Deborah’s practice considers uncertainty and flux between process and outcome, material behaviours, processes, and sculptural assemblage as modes of making to test set categories of art disciplines and their associated material form. Networks, adaptation and connectives are structural devices in this practice, which are inspired by such things as the study of plant structures, energy conductive systems, the growth patterns of physical phenomema and futuristic transformative human imaginings.  Deborah has had a career in art education in university education ( University of Leeds)is a Fellow of the Royal Society of Sculptors, a member of thethe Yorkshire Sculptors Group and LAND2 (Practice led research network). She exhibits nationally and internationally in galleries, museums, cemeteries, sculpture parks and industrial regeneration sites.

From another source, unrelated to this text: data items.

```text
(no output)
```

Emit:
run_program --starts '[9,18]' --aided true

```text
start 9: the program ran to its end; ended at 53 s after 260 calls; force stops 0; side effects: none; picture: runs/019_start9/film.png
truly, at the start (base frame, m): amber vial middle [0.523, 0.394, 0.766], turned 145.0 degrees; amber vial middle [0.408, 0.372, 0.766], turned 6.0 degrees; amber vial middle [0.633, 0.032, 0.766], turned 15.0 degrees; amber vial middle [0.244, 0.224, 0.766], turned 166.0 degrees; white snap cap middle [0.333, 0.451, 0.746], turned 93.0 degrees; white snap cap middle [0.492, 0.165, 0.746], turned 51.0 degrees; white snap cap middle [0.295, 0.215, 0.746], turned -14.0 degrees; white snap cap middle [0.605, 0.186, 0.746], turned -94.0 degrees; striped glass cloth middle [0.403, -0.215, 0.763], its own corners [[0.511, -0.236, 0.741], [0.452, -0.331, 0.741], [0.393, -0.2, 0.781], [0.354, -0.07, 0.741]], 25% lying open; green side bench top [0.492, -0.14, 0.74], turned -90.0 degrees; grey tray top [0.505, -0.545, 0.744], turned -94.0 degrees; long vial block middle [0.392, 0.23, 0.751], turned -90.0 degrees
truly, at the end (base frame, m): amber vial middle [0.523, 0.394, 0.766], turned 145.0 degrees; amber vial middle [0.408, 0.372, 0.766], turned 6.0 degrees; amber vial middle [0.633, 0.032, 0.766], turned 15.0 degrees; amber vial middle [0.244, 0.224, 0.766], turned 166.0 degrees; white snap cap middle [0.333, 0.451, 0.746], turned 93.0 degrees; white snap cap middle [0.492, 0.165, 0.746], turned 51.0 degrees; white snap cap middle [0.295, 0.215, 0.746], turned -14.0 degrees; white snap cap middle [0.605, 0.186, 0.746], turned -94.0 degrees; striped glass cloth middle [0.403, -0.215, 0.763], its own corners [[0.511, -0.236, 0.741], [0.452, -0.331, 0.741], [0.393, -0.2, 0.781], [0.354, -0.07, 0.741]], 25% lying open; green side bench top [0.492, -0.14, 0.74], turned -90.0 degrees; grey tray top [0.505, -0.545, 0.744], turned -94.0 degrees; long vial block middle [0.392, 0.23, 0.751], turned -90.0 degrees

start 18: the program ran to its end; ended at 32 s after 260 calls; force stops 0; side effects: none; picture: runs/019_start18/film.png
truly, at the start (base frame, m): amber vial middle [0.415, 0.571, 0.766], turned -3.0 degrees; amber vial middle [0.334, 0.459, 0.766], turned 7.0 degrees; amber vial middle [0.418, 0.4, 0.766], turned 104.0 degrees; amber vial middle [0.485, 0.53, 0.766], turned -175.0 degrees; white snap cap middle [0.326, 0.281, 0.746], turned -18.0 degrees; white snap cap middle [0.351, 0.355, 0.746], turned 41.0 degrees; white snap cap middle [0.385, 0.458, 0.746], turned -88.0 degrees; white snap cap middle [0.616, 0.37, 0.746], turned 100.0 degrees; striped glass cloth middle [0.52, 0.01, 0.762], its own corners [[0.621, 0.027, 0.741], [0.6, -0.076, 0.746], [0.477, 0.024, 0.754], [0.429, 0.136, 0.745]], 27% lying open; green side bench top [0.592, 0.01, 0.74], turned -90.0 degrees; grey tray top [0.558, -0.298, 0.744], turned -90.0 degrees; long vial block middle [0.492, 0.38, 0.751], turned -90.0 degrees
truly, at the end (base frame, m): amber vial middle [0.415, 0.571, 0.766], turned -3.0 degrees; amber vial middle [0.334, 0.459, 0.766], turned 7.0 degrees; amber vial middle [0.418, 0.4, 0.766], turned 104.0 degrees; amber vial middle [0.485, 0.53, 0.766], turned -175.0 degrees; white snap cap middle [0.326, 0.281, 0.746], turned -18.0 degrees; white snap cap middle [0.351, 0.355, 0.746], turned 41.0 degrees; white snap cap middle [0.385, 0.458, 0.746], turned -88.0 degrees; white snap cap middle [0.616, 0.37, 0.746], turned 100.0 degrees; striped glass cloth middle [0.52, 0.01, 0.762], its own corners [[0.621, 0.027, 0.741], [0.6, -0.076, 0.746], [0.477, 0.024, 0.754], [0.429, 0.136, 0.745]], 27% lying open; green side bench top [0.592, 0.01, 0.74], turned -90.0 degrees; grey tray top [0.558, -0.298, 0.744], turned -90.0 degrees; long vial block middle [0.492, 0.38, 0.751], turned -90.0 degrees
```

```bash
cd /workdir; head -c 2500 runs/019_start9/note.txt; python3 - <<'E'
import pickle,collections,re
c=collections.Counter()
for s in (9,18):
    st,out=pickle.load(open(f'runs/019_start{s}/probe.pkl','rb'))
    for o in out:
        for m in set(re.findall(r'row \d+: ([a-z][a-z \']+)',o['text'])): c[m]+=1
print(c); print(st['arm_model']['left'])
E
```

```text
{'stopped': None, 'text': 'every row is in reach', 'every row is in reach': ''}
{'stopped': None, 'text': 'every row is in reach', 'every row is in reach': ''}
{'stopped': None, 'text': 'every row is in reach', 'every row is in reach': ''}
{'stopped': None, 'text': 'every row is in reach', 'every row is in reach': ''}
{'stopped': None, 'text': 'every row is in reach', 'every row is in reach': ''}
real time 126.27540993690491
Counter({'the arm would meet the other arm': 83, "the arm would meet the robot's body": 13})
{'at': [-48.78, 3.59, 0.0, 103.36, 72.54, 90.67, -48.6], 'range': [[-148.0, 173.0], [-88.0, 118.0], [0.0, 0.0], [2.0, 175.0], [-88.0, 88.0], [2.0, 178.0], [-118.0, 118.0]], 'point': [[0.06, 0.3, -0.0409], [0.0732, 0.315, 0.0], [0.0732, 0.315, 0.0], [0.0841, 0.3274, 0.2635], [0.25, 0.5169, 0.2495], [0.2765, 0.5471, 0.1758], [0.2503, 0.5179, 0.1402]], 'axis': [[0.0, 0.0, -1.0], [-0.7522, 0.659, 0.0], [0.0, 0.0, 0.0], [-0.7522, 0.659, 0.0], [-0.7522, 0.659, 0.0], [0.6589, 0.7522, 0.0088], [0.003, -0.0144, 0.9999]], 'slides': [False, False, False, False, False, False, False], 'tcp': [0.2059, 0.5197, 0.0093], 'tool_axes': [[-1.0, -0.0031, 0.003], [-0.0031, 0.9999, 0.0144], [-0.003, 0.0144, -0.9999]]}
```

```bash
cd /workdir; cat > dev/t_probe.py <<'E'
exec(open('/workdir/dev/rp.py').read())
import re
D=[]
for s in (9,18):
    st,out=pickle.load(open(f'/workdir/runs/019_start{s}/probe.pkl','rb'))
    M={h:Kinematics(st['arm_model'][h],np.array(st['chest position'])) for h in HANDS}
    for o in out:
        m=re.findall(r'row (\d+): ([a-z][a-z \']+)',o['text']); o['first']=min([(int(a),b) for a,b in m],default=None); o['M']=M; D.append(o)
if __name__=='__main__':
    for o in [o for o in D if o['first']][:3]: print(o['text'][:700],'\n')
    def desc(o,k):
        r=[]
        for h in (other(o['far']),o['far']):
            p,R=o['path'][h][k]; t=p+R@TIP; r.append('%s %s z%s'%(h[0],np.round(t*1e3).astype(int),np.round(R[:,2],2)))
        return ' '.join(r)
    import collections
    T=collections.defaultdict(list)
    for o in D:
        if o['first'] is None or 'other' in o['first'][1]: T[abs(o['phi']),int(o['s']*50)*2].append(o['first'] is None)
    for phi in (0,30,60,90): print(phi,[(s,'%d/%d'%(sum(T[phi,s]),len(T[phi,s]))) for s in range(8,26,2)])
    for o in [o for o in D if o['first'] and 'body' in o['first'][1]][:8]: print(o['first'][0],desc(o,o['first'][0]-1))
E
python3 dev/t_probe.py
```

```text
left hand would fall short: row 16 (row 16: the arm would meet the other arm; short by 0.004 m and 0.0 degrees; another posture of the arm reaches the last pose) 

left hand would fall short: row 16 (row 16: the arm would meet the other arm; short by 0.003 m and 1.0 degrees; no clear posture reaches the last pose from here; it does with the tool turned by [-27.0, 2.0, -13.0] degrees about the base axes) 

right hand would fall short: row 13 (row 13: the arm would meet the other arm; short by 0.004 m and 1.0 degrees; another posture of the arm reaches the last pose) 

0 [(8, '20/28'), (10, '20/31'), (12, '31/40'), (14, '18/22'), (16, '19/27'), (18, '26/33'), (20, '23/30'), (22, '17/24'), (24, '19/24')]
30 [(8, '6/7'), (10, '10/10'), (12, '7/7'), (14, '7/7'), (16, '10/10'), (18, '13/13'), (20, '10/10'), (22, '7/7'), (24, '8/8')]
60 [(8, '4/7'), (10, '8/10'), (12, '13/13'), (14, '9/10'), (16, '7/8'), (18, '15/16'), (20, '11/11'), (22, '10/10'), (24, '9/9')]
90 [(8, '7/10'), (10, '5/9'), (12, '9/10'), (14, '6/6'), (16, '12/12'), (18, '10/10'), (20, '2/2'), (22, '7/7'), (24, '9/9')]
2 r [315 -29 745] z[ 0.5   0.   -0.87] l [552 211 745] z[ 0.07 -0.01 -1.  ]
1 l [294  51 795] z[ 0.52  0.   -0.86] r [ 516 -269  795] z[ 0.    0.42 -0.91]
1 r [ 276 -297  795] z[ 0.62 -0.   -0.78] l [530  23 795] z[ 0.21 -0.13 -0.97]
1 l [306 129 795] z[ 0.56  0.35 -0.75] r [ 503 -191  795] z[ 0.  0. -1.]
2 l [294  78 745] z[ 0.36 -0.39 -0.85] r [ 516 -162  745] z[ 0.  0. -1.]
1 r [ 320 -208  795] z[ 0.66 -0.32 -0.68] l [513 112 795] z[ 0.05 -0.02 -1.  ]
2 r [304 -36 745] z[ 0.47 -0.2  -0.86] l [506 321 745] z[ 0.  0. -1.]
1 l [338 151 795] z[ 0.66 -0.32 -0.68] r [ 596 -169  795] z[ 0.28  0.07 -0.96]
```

Most recent work explores the potential in repurposed materials, such as electrical waste to explore the generative power of repurposing materials to create new meaning. Residencies, projects and exhibitions in the past couple of years include: ‘The Nature of Things’, Saltsmill, Saltaire, ‘Here, Now and Then’, The Civic Barnsley, ‘Sculpture in the Gardnen’, Helmsley Walled Gardens, North Yorkshire, ‘Paint Thing’ Cornerstone Gallery, Liverpool Hope University, Trélex Artist Residency, Switzerland, ‘Plant Power’, GroundWork Gallery, Kings Lynn, ‘In the thick of things’ installation project, APT gallery, London, ‘Threads of Resilience’, Dalgart Artists Residency, Dâlga, Romania,
(a contemporary)Phantasmagoria, Tension Fine Art Gallery, London. She is currently collaborating in a pilot research project ‘Re-enchantment: The legacy of folklore in future imaginings’ which explores future imaginings of magic making, witchcraft and ritualism Network for Time ( University of Leeds).